Abriendo las manos, Ian se encogió de hombros: —Así que, incluso si obtienen la tecnología de refinamiento de Valudo, no podrán proteger el secreto porque no tienen suficiente poder.

Sí, esa era la idea de Ian. El Gobierno Mundial negociaba con Valudo porque quizás solo él conocía la tecnología, y como era pirata, si algo salía mal, podría huir. A menos que la Armada lo atrapara, nunca obtendrían la tecnología.

Pero los rebeldes eran diferentes. Eran solo gente común. Incluso si derrocaban a Valudo y tomaban el control del país, un pequeño reino de doscientas mil personas no significaba nada para el Gobierno Mundial. En lugar de negociar, probablemente recibirían un ataque de cañones navales.

La Piedra del Trueno, como mineral energético, incluso si no formaba parte del proyecto PX, el Gobierno Mundial no permitiría que cayera en manos de un país pequeño. ¿Acaso los rebeldes podrían abandonar su país y huir?

Pero si la tecnología pasaba de un pirata a otro, la situación sería diferente.

El hombre entendía lo que Ian decía, pero aún así respondió con desgana: —No dejaremos que más gente sepa esta tecnología; solo la controlarán unos pocos altos mandos.

Ian sonrió: —Quizás no sepas que el Gobierno Mundial tiene una organización llamada CP.

Al oír esto, el hombre palideció, pero Ian continuó: —No importa si solo la controlan unos pocos altos mandos, o incluso si solo tú la conoces. ¿Tienes familia? Si el Gobierno Mundial amenaza a tu familia para que entregues la tecnología, ¿tienes el poder para protegerlos?

Cuanto más hablaba Ian, más sombrío se volvía el rostro del hombre, porque sabía que esa situación era muy probable.

—Tener un tesoro es el crimen, deberías entenderlo.
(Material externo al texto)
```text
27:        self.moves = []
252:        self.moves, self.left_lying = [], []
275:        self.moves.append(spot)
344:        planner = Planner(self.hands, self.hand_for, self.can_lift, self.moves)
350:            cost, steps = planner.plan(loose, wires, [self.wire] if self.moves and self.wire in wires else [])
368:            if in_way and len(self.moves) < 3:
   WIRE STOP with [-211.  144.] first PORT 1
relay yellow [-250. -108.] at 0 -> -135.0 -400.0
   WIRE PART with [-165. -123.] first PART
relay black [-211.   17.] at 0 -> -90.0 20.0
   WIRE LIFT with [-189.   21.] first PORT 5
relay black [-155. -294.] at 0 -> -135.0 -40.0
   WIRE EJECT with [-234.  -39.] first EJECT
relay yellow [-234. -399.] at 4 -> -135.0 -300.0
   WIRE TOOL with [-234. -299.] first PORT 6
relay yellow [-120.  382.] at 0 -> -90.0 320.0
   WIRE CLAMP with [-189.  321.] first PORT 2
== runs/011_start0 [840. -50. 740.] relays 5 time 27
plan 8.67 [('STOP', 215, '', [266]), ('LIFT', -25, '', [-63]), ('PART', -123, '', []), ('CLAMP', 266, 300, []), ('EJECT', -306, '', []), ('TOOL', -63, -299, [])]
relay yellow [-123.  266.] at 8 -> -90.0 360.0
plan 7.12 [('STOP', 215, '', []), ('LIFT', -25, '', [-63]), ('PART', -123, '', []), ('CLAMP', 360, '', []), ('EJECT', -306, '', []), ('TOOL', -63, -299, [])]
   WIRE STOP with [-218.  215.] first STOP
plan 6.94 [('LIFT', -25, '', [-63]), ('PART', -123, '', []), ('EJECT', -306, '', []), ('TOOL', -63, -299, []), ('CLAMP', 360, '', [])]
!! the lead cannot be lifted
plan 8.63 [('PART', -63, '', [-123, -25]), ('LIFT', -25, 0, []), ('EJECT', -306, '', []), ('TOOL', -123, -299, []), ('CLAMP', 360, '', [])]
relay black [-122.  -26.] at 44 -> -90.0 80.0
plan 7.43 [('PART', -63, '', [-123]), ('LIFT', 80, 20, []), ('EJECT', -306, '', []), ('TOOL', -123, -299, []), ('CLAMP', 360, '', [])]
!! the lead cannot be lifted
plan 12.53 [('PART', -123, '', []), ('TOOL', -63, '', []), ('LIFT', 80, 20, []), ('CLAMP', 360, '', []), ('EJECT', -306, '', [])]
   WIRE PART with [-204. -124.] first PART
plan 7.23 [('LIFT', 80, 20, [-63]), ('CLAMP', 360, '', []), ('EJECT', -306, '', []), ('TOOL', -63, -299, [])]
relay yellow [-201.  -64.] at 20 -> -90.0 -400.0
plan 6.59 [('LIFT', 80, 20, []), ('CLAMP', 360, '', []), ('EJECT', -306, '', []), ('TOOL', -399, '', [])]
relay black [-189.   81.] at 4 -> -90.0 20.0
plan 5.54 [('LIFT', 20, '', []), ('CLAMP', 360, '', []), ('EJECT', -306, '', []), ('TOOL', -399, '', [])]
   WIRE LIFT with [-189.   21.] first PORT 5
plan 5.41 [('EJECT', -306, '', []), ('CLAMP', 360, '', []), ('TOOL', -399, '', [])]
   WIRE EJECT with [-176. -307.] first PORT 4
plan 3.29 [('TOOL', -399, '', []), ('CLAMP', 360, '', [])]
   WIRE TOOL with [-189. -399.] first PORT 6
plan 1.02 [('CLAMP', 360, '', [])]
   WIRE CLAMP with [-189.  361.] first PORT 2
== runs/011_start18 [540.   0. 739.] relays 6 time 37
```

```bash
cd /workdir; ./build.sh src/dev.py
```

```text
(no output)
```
La mejor solución es que cooperemos —dijo Ian—. Yo los ayudaré a derrocar el reinado de Valudo, y ustedes me ayudarán a obtener la tecnología. Luego, ustedes extraerán el mineral y me lo venderán. Yo refinaré la Piedra del Trueno y negociaré con el Gobierno Mundial.

Era la mejor idea que Ian podía pensar. Sabía que, al conocer la existencia de la Piedra del Trueno, los rebeldes querrían obtener la tecnología de Valudo. La veta de gemas de la isla se había agotado, y necesitaban una nueva fuente de ingresos. En ese punto, había un conflicto entre ellos. Pero así como a los rebeldes les costaría proteger el secreto de la tecnología, Ian también tenía dificultades: si obtenía la tecnología, necesitaría que los mineros de la isla extrajeran el mineral. No podía hacerlo solo. En su opinión, después de derrocar a Valudo, los mineros también necesitarían trabajo para ganar dinero y mantener a sus familias, por lo que ambas partes podrían beneficiarse mutuamente.